Kaya elders back calls for Coast party

Kaya

Mr Hamisi Juma Mwaviko (centre) from Kaya Digo, accompanied by other Kaya elders, addresses journalists on March 6, 2021. They supported calls to form a political party for Coast region.


Photo credit: Wachira Mwangi | Nation Media Group

 Days after Orange Democratic Movement leader Raila Odinga asked Coast leaders to abandon their plans for a regional party, Kaya elders yesterday backed the initiative.

The Mijikenda elders said a regional party would unite the communities.

Addressing the press at Uhuru Gardens in Mombasa, the elders threw their weight behind Kilifi Governor Amason Kingi’s call for the formation of a regional alliance. Led by their chairman, Mr Stanley Kenga Mbeo of Kaya Ribe, they termed those opposed to the negotiations led by Mr Kingi as “insincere to Coast people”.

“We’re here to fully support [Mr Kingi’s] efforts to unite the Coast with the formation of a regional party. He’s moderating a complex political conversation,” Mr Kenga said.

Last week, Mr Odinga differed sharply with the Kilifi governor during a Building Bridges Initiative (BBI) rally on the formation of a regional political alliance. Speaking in Ganze, the ODM leader said he played a key role in Mr Kingi’s success when he supported him in the 2007 parliamentary polls and later nominated him to the Cabinet in the grand coalition government. But the elders condemned Mr Odinga’s sentiments.
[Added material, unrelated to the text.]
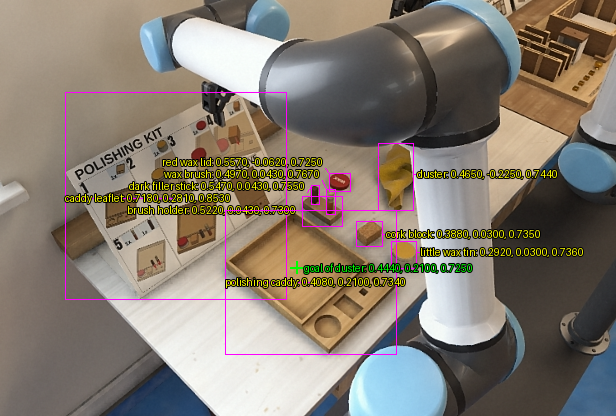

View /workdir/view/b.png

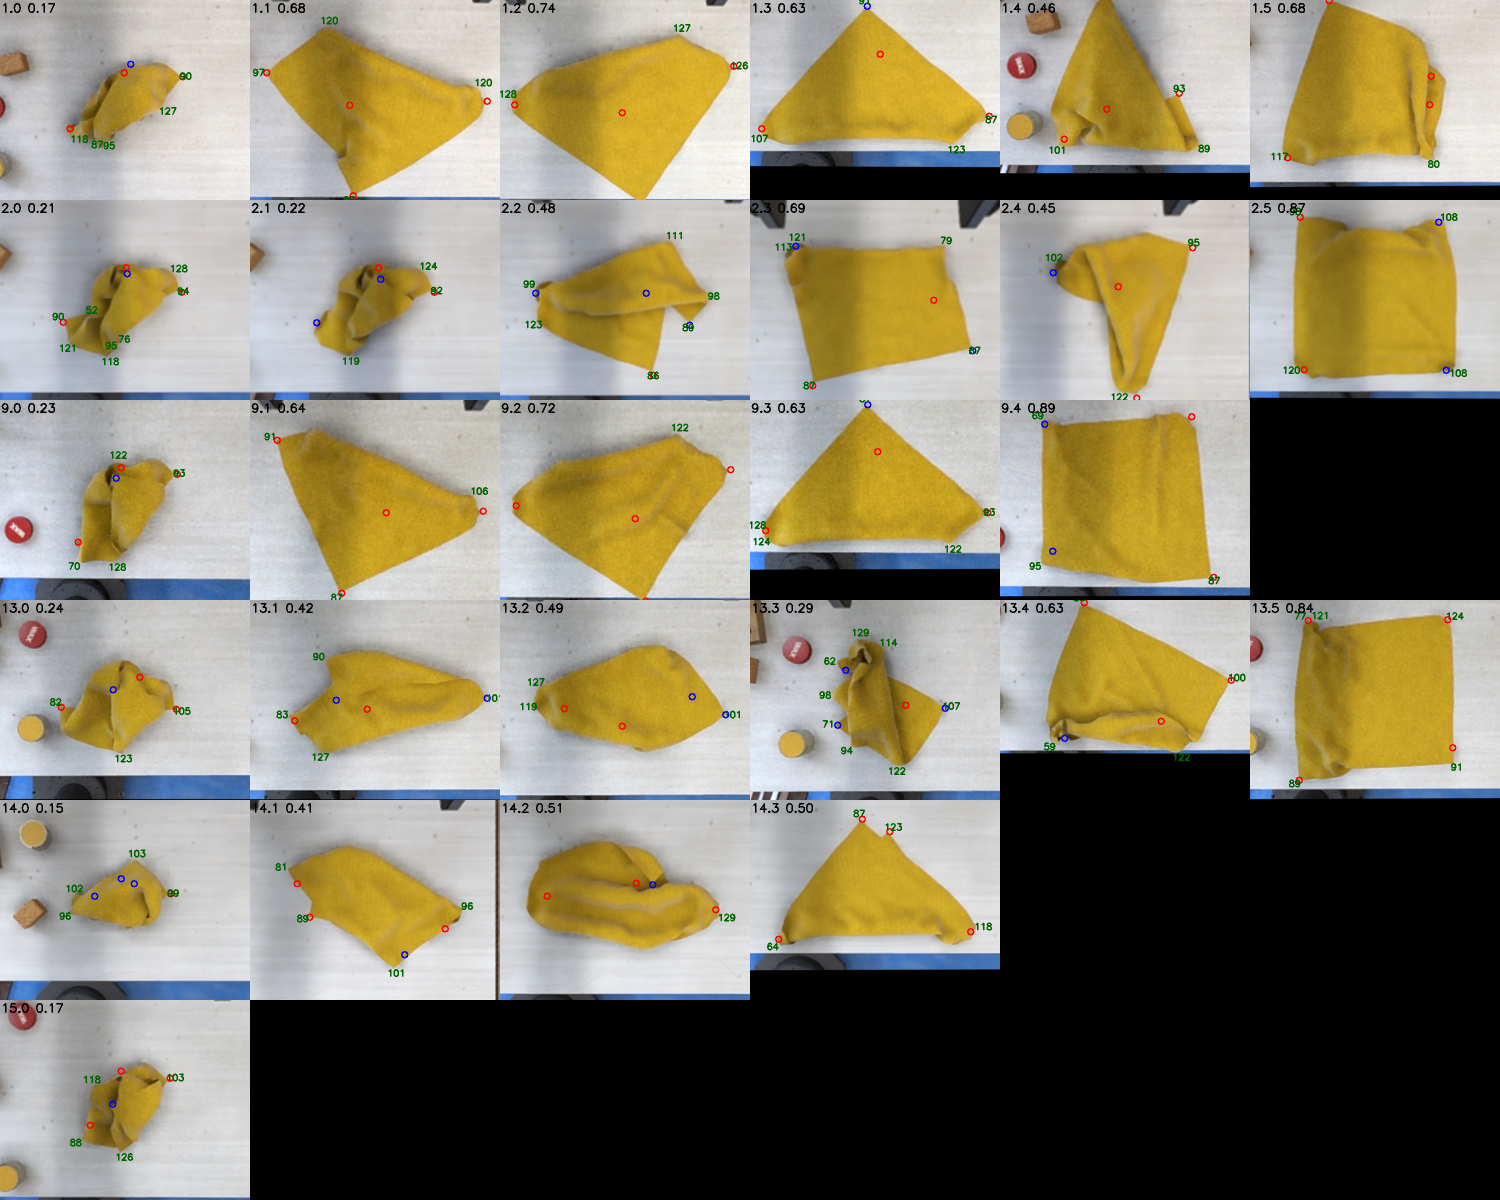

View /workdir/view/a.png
“We hold onto the belief that God bestows leadership on those he wishes. For a national leader to claim that he picked and made someone a leader at the Coast is a mockery of God and the people,” Johnson Hinzano from Kaya Giriama said.
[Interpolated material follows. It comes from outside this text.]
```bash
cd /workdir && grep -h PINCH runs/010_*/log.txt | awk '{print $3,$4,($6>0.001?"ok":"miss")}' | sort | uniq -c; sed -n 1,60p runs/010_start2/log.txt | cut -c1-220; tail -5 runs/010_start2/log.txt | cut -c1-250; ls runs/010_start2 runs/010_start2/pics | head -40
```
Chequered political history

Mr Hamisi Juma Mwaviko, from Kaya Digo, added: “We’ve a chequered political history as a region. Since the pre-independence reign of Mekatilili wa Menza, the first regional liberal struggle by Ronald Ngala, founder of Kadu (Kenya African Democratic Union), to Karisa Maitha, who enhanced the region’s political profile. Now Kingi is as our shepherd. We shall support him.”  Maitha died in 2004.

“Whether these talks will result in an alliance of Coast political parties or a merger of all parties into one for the region is anyone’s guess. Time has come for the region to chat its path towards unity and development,” Mr Kenga said.

Elsewhere, Kaloleni MP Paul Katana said it was wrong for Mr Odinga to “block” a regional party on claims that it was a “security threat”, and accused him of inventing tactics that were aimed at “sabotaging and continuous oppression of the region” by forcing them to stay in ODM.

Supporting ODM

Speaking at Maoro Primary school in Mwanamwinga ward during the ground-breaking ceremony for five classrooms, he warned Mr Odinga against taking the region for granted.

He said that, after a long period of supporting ODM and other parties, the region resolved to form its party to use as a bargaining tool on the national stage.

“We should be respected as politicians and leaders who were elected to serve our people. They gave us the power to make good decisions on their behalf. Coast people realised that the only way for them to be listened to at the national table during the distribution of the national cake is to form their party,” the Kaloleni MP said.